I don't immediately see any other issues, but blocking the thread can definitely cause havoc.

1 Like

Hey, thanks for the quick response I've been stuck on this one. I'm actually okay if it blocks right there. I was wanting it to wait for my input before trying to send to clients. The issue is that the for loop isn't working, it just sends to the first one and stops.
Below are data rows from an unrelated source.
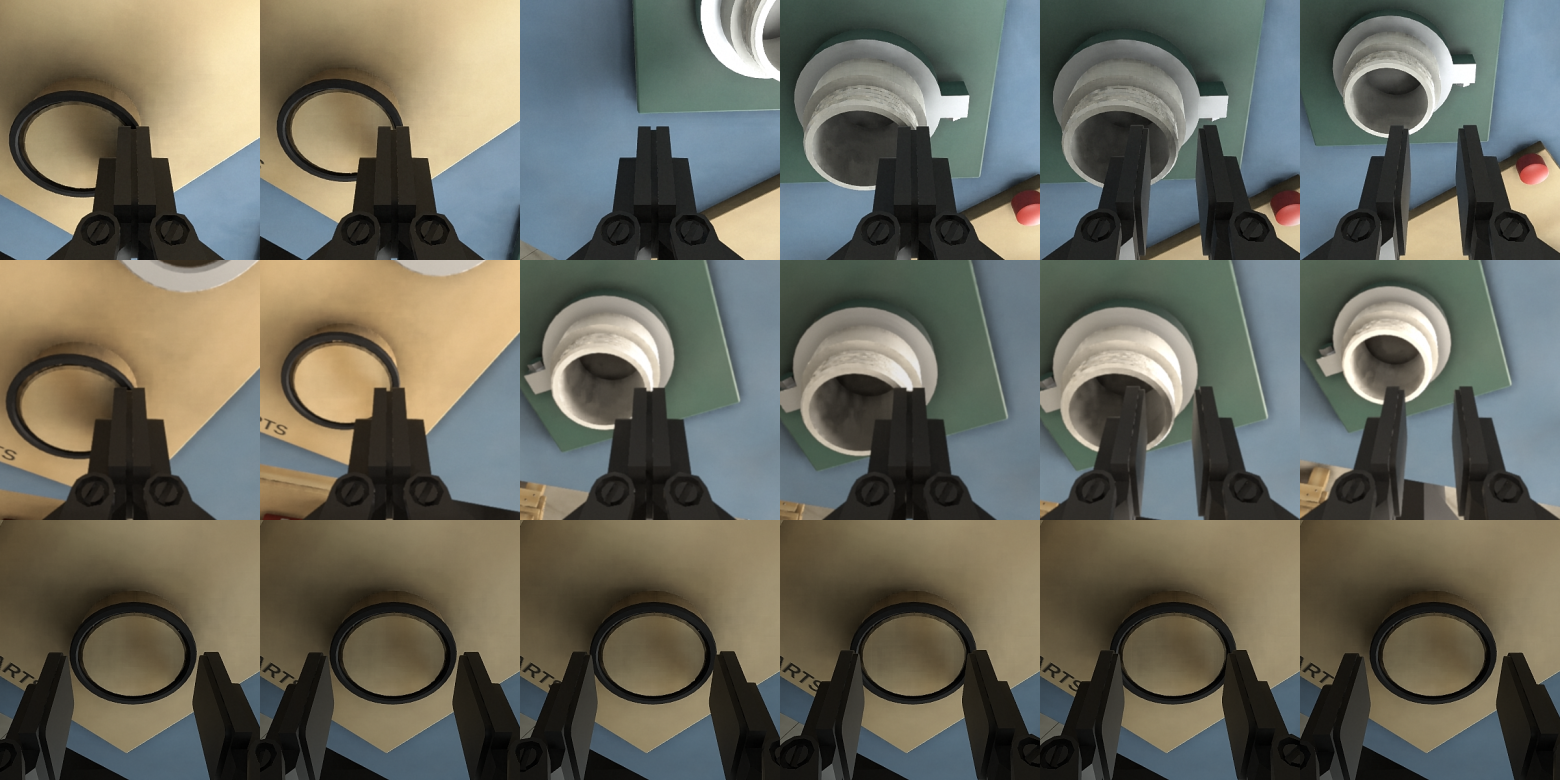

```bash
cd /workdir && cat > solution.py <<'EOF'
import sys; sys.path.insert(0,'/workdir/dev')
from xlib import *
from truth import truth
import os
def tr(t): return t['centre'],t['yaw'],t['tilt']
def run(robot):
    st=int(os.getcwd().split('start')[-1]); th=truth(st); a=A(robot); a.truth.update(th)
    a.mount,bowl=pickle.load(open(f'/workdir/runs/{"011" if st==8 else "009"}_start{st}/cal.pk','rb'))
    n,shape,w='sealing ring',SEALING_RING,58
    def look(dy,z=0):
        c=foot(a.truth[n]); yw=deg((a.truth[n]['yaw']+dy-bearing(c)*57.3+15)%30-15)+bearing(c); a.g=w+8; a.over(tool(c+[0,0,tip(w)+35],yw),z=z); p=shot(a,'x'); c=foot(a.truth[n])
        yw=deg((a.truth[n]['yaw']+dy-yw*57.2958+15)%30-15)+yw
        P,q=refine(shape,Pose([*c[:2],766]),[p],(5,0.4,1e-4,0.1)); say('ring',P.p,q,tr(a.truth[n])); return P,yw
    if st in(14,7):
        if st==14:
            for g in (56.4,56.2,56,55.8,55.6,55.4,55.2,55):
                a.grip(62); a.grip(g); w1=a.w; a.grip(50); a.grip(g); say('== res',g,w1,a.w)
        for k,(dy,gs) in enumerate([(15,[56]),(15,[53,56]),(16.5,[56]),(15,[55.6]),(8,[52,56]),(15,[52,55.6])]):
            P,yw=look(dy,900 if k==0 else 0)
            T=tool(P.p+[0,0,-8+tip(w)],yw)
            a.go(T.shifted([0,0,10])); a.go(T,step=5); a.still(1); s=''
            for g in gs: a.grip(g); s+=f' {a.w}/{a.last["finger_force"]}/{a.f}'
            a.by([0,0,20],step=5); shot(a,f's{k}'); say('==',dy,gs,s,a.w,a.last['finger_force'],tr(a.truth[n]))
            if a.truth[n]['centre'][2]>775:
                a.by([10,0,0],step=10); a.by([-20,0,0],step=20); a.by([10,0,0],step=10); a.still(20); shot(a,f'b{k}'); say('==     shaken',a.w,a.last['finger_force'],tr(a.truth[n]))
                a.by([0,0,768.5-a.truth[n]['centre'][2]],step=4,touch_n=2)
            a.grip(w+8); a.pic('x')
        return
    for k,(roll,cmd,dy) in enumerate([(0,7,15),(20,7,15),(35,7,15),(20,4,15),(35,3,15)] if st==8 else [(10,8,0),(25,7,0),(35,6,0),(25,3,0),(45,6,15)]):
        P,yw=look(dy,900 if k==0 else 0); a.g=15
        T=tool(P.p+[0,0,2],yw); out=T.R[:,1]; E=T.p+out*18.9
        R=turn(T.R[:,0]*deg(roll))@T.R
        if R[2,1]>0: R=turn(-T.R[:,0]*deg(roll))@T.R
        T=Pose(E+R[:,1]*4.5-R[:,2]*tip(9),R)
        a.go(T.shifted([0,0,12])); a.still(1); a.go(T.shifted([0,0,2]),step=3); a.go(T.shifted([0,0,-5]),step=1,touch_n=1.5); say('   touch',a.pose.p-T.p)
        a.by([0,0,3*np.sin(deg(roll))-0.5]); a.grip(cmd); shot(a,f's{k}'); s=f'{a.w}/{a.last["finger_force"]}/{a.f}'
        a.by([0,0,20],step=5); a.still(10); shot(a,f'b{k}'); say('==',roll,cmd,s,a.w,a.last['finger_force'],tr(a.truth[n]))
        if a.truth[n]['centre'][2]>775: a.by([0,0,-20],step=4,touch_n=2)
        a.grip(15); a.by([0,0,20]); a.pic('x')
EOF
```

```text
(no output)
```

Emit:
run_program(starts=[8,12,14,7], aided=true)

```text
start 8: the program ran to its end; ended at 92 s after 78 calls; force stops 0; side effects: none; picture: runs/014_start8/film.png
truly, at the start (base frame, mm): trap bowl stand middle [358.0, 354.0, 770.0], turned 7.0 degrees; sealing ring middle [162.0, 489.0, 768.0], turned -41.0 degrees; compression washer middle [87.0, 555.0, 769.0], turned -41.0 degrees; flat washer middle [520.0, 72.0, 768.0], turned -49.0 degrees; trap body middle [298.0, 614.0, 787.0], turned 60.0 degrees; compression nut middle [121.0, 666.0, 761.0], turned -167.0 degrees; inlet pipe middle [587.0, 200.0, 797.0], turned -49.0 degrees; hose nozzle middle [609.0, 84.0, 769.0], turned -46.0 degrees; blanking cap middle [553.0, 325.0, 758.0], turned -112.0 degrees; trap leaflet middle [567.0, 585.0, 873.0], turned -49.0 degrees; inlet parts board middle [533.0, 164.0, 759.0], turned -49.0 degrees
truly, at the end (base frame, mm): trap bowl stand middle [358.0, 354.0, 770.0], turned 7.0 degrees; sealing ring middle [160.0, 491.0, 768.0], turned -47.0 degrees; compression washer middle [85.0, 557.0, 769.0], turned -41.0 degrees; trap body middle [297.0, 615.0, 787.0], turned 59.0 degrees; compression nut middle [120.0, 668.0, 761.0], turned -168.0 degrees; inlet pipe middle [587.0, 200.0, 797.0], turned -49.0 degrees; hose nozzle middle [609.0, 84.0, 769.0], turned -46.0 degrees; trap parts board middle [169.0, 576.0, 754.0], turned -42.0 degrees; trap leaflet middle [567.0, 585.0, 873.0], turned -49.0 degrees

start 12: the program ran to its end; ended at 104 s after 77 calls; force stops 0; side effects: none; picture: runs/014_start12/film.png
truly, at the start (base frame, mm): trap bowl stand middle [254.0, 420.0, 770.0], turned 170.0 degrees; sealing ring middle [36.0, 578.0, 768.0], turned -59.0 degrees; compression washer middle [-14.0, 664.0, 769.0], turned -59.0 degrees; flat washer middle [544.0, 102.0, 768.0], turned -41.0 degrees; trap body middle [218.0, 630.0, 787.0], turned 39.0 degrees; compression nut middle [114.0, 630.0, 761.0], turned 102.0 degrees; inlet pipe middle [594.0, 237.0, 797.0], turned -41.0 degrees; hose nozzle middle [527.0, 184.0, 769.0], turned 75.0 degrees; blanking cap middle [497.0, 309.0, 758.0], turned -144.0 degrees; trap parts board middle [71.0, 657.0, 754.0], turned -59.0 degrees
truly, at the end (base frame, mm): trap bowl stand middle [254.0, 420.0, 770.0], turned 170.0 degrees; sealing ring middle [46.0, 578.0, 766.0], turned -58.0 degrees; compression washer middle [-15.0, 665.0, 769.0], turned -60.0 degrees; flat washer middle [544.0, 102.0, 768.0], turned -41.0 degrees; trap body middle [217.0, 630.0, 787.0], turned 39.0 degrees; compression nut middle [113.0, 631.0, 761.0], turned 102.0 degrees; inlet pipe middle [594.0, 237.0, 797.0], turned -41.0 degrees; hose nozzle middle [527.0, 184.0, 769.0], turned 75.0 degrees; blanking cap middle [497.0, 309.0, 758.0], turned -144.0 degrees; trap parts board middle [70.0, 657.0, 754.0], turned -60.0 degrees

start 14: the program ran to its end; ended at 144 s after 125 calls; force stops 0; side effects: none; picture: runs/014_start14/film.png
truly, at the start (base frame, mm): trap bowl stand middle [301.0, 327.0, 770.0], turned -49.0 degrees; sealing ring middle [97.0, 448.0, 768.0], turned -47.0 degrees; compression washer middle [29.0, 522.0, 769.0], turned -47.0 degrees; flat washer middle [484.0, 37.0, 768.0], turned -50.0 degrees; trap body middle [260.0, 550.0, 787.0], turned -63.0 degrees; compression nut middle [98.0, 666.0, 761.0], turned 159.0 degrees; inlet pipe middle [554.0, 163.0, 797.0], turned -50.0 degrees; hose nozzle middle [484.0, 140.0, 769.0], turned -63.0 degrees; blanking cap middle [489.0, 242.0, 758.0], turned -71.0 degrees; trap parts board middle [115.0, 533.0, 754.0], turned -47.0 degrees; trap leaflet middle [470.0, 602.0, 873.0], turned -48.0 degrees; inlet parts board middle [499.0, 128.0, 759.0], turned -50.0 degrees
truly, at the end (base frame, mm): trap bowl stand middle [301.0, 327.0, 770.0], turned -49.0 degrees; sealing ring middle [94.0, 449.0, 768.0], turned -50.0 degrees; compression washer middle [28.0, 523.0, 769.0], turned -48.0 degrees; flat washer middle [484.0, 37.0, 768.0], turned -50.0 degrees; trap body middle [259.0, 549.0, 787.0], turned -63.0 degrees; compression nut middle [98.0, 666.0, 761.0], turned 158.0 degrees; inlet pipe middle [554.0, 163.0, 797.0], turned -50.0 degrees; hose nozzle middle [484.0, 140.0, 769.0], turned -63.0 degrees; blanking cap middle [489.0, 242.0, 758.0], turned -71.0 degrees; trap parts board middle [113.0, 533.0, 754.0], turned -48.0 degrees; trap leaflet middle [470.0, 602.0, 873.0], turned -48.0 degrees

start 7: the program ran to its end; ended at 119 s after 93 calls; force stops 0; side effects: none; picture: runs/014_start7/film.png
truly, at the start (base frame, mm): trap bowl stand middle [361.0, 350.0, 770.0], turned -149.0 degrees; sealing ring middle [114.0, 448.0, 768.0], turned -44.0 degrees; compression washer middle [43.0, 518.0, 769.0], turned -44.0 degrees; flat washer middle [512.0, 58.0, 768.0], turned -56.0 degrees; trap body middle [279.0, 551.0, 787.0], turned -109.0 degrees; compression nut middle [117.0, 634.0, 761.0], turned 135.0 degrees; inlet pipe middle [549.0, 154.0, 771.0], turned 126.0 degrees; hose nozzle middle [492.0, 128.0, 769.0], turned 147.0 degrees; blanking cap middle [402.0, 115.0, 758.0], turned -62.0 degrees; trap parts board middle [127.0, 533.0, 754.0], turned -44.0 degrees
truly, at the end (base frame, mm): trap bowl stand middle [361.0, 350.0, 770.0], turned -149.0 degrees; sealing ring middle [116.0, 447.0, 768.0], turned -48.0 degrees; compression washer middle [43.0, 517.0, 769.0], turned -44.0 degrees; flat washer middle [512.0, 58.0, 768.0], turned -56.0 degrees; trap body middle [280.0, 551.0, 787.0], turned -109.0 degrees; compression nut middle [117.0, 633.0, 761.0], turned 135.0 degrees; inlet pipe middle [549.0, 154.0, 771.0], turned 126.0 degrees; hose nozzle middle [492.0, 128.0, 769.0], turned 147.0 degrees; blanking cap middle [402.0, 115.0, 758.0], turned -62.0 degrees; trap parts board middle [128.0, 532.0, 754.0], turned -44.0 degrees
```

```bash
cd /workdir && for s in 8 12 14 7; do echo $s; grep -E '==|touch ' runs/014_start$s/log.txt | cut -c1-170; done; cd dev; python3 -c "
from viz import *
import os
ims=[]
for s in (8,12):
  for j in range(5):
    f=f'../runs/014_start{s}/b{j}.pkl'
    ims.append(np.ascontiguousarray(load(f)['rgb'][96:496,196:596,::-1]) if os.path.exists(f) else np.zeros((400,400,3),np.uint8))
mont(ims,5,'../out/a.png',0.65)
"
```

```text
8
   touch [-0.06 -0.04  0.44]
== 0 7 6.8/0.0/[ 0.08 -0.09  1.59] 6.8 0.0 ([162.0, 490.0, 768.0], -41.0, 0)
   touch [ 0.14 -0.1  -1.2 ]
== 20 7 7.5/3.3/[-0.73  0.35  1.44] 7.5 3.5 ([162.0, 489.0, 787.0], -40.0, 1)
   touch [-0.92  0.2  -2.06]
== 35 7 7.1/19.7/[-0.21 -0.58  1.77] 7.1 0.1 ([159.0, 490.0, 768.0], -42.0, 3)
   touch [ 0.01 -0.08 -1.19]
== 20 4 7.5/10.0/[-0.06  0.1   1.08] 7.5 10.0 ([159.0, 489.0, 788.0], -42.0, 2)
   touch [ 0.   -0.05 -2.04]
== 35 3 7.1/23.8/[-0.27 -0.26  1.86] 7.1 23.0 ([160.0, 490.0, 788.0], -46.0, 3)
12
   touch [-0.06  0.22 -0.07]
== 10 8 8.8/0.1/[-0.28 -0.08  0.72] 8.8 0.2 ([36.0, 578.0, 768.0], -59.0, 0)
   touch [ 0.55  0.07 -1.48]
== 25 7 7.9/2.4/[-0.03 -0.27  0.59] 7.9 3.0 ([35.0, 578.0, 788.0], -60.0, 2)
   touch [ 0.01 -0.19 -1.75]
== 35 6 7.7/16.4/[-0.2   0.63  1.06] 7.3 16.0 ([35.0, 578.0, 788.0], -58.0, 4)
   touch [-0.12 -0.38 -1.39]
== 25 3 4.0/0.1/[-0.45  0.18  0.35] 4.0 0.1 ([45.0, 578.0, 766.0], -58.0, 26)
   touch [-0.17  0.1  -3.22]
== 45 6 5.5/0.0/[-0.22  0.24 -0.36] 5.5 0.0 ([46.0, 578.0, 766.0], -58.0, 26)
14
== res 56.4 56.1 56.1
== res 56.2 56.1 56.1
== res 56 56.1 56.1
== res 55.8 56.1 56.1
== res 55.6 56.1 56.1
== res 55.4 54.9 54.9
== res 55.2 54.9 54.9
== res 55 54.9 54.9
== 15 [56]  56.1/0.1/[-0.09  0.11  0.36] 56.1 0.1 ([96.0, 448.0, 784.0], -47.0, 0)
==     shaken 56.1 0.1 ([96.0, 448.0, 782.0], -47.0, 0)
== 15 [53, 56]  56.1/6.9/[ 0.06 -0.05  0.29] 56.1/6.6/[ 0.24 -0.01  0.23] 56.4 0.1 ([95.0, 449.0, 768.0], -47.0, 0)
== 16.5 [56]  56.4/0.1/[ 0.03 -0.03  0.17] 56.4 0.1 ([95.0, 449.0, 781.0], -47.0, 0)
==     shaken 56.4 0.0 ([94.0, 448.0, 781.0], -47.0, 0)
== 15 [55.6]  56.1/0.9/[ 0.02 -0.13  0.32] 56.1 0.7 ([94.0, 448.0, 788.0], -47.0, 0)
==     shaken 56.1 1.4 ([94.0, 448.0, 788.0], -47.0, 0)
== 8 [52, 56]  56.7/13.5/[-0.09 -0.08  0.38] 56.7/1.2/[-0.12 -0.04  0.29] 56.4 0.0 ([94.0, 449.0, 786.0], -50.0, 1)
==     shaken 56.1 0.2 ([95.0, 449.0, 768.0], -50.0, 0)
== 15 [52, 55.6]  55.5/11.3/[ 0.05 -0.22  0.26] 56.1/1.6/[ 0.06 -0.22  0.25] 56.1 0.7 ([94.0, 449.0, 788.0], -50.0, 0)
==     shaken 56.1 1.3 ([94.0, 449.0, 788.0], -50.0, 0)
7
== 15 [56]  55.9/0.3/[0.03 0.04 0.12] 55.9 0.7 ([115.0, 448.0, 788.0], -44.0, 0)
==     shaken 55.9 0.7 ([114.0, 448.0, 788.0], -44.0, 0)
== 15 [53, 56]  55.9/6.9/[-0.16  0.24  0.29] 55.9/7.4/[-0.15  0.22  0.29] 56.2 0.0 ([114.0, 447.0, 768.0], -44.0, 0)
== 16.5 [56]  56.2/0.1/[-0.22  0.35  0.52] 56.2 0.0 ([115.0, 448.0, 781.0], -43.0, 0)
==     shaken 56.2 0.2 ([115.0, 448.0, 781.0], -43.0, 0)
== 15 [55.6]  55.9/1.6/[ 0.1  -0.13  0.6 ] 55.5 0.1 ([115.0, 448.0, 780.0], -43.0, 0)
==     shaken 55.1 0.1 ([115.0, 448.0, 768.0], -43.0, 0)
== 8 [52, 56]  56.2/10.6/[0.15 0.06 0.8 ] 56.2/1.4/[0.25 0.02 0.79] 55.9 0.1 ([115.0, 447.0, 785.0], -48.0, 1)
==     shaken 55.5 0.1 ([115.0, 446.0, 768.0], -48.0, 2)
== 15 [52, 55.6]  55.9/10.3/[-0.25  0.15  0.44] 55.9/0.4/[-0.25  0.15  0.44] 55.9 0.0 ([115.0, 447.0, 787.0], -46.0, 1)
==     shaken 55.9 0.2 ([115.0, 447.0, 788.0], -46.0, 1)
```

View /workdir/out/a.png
Could this read!() be affecting that? I'll work on moving it to a std::thread::spawn and see if that changes it. Thanks for the recommendation.

let mut users2 = users.clone();
std::thread::spawn(async move || take_turn(users2).await);

Added this but now it doesn't look like the take_turn function even runs. Weird.

You should make take_turn a non-async function to run it outside Tokio. I recommend not using nightly or the unstable async closure syntax.

What you currently wrote does the following:

  1. Spawns a thread.
  2. This thread calls the async closure, which immediately returns a future object.
  3. Since the closure has returned, the thread exits, and the JoinHandle provides the future object as the return value of the thread.

Although you ignored the JoinHandle in this case. Since the future object was never awaited, the future never ran.

2 Likes

aha! that worked! thank you!

1 Like

Did it also fix the issue with accept_connection not properly working?

I believe accept_connection was always working? Well maybe not since the unbounded_send in take_turn was sending messages and accept_connection was not broadcasting them back out. So yeah, it is working now. Next challenge is to not send out another poll before waiting for one to come in. But I think that's just a problem of state management.

1 Like

Sounds good! But yeah, blocking the thread is a very bad idea, so always make sure that your async fn never spends a long time between .awaits.